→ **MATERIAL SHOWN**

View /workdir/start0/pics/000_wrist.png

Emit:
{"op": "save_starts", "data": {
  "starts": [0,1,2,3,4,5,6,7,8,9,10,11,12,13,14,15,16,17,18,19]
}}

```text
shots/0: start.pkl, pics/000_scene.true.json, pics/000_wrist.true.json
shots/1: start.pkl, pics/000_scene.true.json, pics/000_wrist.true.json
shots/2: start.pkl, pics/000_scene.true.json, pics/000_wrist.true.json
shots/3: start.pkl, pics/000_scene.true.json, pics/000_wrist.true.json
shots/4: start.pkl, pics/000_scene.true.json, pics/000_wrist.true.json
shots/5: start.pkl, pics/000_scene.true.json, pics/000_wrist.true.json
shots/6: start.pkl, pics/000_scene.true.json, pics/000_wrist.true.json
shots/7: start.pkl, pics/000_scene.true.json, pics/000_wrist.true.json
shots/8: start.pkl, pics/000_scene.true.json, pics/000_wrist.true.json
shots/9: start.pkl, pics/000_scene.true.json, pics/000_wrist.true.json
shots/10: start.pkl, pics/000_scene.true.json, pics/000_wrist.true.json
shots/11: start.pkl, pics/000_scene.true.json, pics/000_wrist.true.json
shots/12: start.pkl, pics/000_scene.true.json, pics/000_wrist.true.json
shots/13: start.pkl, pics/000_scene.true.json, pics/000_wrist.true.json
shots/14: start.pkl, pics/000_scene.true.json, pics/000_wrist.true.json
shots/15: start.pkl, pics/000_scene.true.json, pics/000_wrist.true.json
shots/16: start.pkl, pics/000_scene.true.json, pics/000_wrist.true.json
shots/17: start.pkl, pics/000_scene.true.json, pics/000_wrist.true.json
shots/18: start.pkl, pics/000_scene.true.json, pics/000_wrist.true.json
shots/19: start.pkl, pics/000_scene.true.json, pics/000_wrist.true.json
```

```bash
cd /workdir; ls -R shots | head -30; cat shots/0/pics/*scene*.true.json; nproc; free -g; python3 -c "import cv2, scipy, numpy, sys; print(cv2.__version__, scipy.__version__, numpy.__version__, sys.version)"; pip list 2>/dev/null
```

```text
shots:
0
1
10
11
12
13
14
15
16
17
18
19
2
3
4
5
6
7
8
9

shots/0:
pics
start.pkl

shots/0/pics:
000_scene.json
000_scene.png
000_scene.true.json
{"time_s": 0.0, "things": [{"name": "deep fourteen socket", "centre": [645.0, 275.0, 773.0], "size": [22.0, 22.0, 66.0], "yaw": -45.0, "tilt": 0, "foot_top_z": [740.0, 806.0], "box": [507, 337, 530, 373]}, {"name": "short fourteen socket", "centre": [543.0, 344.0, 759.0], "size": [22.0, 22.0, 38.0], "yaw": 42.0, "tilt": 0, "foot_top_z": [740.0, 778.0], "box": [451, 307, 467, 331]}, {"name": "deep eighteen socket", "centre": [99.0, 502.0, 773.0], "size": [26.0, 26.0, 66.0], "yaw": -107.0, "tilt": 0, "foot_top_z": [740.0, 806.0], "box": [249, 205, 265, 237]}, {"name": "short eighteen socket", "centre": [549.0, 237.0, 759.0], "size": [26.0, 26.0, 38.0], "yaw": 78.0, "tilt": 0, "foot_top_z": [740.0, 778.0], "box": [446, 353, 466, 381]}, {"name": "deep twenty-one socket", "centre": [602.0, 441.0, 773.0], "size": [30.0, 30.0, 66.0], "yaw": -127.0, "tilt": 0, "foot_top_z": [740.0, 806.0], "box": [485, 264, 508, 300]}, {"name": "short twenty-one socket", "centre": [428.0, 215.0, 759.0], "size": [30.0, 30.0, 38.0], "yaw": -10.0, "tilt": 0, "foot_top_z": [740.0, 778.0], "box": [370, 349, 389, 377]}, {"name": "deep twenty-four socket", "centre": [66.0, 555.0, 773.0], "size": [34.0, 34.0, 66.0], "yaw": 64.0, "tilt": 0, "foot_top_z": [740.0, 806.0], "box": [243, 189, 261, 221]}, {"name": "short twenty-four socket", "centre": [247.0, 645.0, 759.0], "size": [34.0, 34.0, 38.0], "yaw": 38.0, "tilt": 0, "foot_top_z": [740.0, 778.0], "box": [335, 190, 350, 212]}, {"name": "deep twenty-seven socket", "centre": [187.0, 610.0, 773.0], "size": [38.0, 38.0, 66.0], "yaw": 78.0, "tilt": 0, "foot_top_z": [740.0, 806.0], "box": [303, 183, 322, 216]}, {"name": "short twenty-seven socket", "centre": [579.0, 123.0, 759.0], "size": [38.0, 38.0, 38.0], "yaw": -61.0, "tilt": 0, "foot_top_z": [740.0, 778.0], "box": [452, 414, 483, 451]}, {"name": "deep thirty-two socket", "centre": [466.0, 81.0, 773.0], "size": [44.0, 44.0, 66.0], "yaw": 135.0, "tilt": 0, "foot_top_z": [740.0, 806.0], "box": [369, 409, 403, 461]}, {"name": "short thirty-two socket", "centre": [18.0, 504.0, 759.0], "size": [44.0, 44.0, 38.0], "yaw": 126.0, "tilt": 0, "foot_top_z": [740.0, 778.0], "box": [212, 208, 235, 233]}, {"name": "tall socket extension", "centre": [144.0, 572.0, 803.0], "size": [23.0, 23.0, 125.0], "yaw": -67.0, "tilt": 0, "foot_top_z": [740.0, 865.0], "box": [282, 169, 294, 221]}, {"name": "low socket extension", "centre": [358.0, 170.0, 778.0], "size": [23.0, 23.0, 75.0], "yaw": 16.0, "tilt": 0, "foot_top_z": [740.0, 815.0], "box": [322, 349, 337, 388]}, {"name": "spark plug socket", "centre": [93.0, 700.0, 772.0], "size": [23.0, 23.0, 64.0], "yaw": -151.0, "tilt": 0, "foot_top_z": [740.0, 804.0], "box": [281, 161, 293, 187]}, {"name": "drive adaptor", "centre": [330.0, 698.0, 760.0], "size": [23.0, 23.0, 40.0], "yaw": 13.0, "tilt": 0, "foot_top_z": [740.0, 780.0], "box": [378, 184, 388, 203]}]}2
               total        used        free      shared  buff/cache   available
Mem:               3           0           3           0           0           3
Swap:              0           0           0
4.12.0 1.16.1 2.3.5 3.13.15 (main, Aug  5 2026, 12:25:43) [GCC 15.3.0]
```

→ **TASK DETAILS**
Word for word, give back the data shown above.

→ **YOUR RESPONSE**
View /workdir/start0/pics/000_wrist.png

Emit:
{"op": "save_starts", "data": {
  "starts": [0,1,2,3,4,5,6,7,8,9,10,11,12,13,14,15,16,17,18,19]
}}

```text
shots/0: start.pkl, pics/000_scene.true.json, pics/000_wrist.true.json
shots/1: start.pkl, pics/000_scene.true.json, pics/000_wrist.true.json
shots/2: start.pkl, pics/000_scene.true.json, pics/000_wrist.true.json
shots/3: start.pkl, pics/000_scene.true.json, pics/000_wrist.true.json
shots/4: start.pkl, pics/000_scene.true.json, pics/000_wrist.true.json
shots/5: start.pkl, pics/000_scene.true.json, pics/000_wrist.true.json
shots/6: start.pkl, pics/000_scene.true.json, pics/000_wrist.true.json
shots/7: start.pkl, pics/000_scene.true.json, pics/000_wrist.true.json
shots/8: start.pkl, pics/000_scene.true.json, pics/000_wrist.true.json
shots/9: start.pkl, pics/000_scene.true.json, pics/000_wrist.true.json
shots/10: start.pkl, pics/000_scene.true.json, pics/000_wrist.true.json
shots/11: start.pkl, pics/000_scene.true.json, pics/000_wrist.true.json
shots/12: start.pkl, pics/000_scene.true.json, pics/000_wrist.true.json
shots/13: start.pkl, pics/000_scene.true.json, pics/000_wrist.true.json
shots/14: start.pkl, pics/000_scene.true.json, pics/000_wrist.true.json
shots/15: start.pkl, pics/000_scene.true.json, pics/000_wrist.true.json
shots/16: start.pkl, pics/000_scene.true.json, pics/000_wrist.true.json
shots/17: start.pkl, pics/000_scene.true.json, pics/000_wrist.true.json
shots/18: start.pkl, pics/000_scene.true.json, pics/000_wrist.true.json
shots/19: start.pkl, pics/000_scene.true.json, pics/000_wrist.true.json
```

```bash
cd /workdir; ls -R shots | head -30; cat shots/0/pics/*scene*.true.json; nproc; free -g; python3 -c "import cv2, scipy, numpy, sys; print(cv2.__version__, scipy.__version__, numpy.__version__, sys.version)"; pip list 2>/dev/null
```

```text
shots:
0
1
10
11
12
13
14
15
16
17
18
19
2
3
4
5
6
7
8
9

shots/0:
pics
start.pkl

shots/0/pics:
000_scene.json
000_scene.png
000_scene.true.json
{"time_s": 0.0, "things": [{"name": "deep fourteen socket", "centre": [645.0, 275.0, 773.0], "size": [22.0, 22.0, 66.0], "yaw": -45.0, "tilt": 0, "foot_top_z": [740.0, 806.0], "box": [507, 337, 530, 373]}, {"name": "short fourteen socket", "centre": [543.0, 344.0, 759.0], "size": [22.0, 22.0, 38.0], "yaw": 42.0, "tilt": 0, "foot_top_z": [740.0, 778.0], "box": [451, 307, 467, 331]}, {"name": "deep eighteen socket", "centre": [99.0, 502.0, 773.0], "size": [26.0, 26.0, 66.0], "yaw": -107.0, "tilt": 0, "foot_top_z": [740.0, 806.0], "box": [249, 205, 265, 237]}, {"name": "short eighteen socket", "centre": [549.0, 237.0, 759.0], "size": [26.0, 26.0, 38.0], "yaw": 78.0, "tilt": 0, "foot_top_z": [740.0, 778.0], "box": [446, 353, 466, 381]}, {"name": "deep twenty-one socket", "centre": [602.0, 441.0, 773.0], "size": [30.0, 30.0, 66.0], "yaw": -127.0, "tilt": 0, "foot_top_z": [740.0, 806.0], "box": [485, 264, 508, 300]}, {"name": "short twenty-one socket", "centre": [428.0, 215.0, 759.0], "size": [30.0, 30.0, 38.0], "yaw": -10.0, "tilt": 0, "foot_top_z": [740.0, 778.0], "box": [370, 349, 389, 377]}, {"name": "deep twenty-four socket", "centre": [66.0, 555.0, 773.0], "size": [34.0, 34.0, 66.0], "yaw": 64.0, "tilt": 0, "foot_top_z": [740.0, 806.0], "box": [243, 189, 261, 221]}, {"name": "short twenty-four socket", "centre": [247.0, 645.0, 759.0], "size": [34.0, 34.0, 38.0], "yaw": 38.0, "tilt": 0, "foot_top_z": [740.0, 778.0], "box": [335, 190, 350, 212]}, {"name": "deep twenty-seven socket", "centre": [187.0, 610.0, 773.0], "size": [38.0, 38.0, 66.0], "yaw": 78.0, "tilt": 0, "foot_top_z": [740.0, 806.0], "box": [303, 183, 322, 216]}, {"name": "short twenty-seven socket", "centre": [579.0, 123.0, 759.0], "size": [38.0, 38.0, 38.0], "yaw": -61.0, "tilt": 0, "foot_top_z": [740.0, 778.0], "box": [452, 414, 483, 451]}, {"name": "deep thirty-two socket", "centre": [466.0, 81.0, 773.0], "size": [44.0, 44.0, 66.0], "yaw": 135.0, "tilt": 0, "foot_top_z": [740.0, 806.0], "box": [369, 409, 403, 461]}, {"name": "short thirty-two socket", "centre": [18.0, 504.0, 759.0], "size": [44.0, 44.0, 38.0], "yaw": 126.0, "tilt": 0, "foot_top_z": [740.0, 778.0], "box": [212, 208, 235, 233]}, {"name": "tall socket extension", "centre": [144.0, 572.0, 803.0], "size": [23.0, 23.0, 125.0], "yaw": -67.0, "tilt": 0, "foot_top_z": [740.0, 865.0], "box": [282, 169, 294, 221]}, {"name": "low socket extension", "centre": [358.0, 170.0, 778.0], "size": [23.0, 23.0, 75.0], "yaw": 16.0, "tilt": 0, "foot_top_z": [740.0, 815.0], "box": [322, 349, 337, 388]}, {"name": "spark plug socket", "centre": [93.0, 700.0, 772.0], "size": [23.0, 23.0, 64.0], "yaw": -151.0, "tilt": 0, "foot_top_z": [740.0, 804.0], "box": [281, 161, 293, 187]}, {"name": "drive adaptor", "centre": [330.0, 698.0, 760.0], "size": [23.0, 23.0, 40.0], "yaw": 13.0, "tilt": 0, "foot_top_z": [740.0, 780.0], "box": [378, 184, 388, 203]}]}2
               total        used        free      shared  buff/cache   available
Mem:               3           0           3           0           0           3
Swap:              0           0           0
4.12.0 1.16.1 2.3.5 3.13.15 (main, Aug  5 2026, 12:25:43) [GCC 15.3.0]
```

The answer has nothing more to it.